その後舞台は運命の街マラケシュへ移り、そこに辿りついた二人を待っていたものとは・・・先にも書いた、ずるいほどのエンディングへと。
と、まるで普通に不倫な恋愛小説なんですが、歌人の絢彦の本名が「絢子」、つまり、なんと女性なんです。 そう、この作品は中山可穂さんが描く、最高で最強のビアン小説・・なのでした。

②この本との出会い
出会いは、知り合いに薦められ初めて「サグラダ・ファミリア」を読んでから、文字通り貪る様に全ての中山作品を読みましたから。

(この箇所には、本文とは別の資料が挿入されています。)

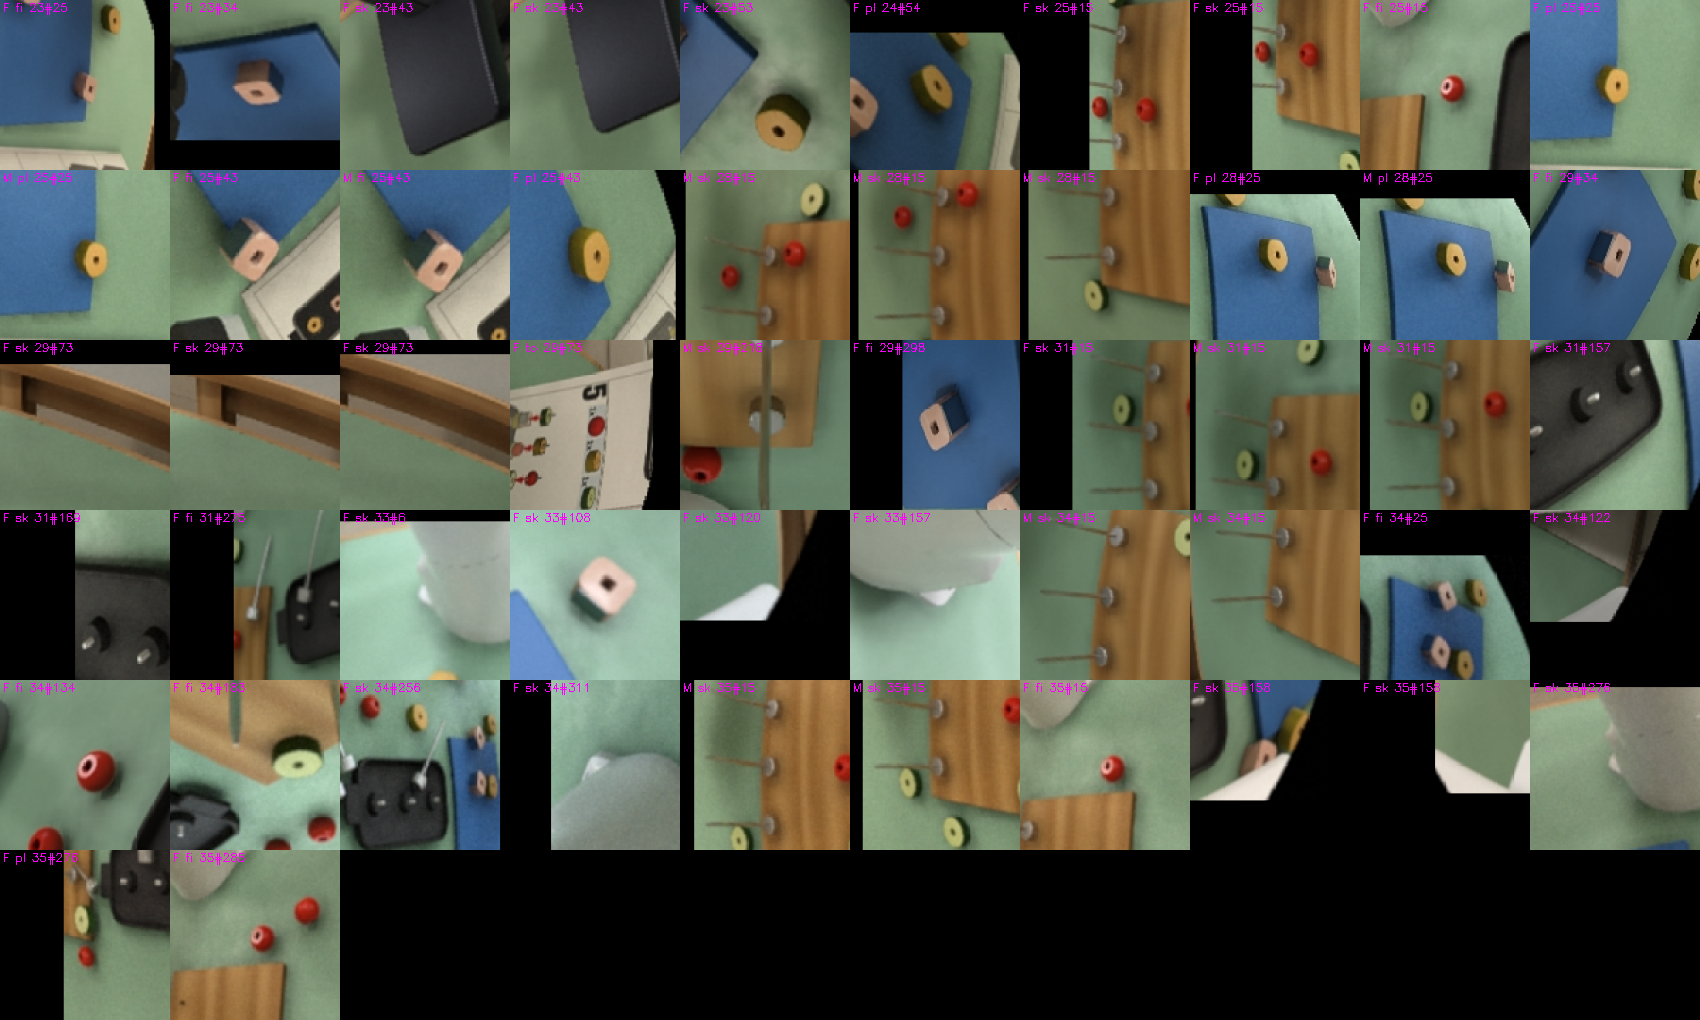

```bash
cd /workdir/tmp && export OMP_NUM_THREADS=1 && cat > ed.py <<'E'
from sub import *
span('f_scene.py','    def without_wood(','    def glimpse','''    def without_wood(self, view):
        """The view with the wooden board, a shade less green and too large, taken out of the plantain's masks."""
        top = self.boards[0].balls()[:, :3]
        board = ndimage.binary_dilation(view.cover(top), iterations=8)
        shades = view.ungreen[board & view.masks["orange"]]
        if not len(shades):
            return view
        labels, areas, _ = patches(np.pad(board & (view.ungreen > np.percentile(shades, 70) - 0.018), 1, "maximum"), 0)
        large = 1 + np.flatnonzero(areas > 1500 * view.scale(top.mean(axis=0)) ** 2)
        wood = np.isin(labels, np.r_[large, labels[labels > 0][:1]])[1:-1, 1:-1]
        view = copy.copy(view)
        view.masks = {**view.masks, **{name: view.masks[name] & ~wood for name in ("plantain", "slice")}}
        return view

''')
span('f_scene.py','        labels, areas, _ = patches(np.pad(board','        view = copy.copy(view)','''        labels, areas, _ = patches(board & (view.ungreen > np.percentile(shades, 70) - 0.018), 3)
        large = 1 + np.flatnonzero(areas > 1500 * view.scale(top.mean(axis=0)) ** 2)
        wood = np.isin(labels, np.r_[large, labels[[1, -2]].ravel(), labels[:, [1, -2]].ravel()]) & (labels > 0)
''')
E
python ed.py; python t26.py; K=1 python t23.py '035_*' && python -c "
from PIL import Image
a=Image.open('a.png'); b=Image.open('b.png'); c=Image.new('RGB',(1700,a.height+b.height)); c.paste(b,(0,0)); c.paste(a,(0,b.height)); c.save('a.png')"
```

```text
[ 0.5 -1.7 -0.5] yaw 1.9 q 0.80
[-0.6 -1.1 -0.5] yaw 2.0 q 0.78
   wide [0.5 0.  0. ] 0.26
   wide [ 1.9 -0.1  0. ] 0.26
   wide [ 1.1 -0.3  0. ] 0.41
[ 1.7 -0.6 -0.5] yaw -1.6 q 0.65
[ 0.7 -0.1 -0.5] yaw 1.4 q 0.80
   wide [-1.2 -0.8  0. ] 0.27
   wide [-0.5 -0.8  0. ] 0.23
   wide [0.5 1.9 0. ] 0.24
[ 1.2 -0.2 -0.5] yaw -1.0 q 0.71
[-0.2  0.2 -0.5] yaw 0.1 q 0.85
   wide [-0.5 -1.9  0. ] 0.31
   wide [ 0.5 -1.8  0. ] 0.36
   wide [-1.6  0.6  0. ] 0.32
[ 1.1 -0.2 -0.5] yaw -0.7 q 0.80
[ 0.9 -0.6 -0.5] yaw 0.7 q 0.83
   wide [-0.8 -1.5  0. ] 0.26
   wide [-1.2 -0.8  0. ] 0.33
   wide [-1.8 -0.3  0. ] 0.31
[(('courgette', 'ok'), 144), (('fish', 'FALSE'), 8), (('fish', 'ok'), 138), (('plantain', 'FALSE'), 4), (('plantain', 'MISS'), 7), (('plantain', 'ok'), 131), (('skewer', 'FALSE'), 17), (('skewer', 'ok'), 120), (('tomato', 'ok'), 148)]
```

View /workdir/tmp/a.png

ビアン?気になりません。男女間よりも障害が大きな分気持ちが濃いので、ヒリヒリ感が大きく、満足感もまた大きいです。

③初恋の思い出
中1の時ですね、出逢った瞬間、一目惚れ状態。一週間後には告白してました。
結局は彼女に好きな人が出来て失恋しましたが・・ 最近、FBのお陰で、彼女がjazzピアノでライブを演ってる事が分かり、何十年ぶりに再会が出来ました。この歳になると、彼女のライブへ行った時に、お互い周りに堂々と「初恋の人です」って言えるのが面白いです。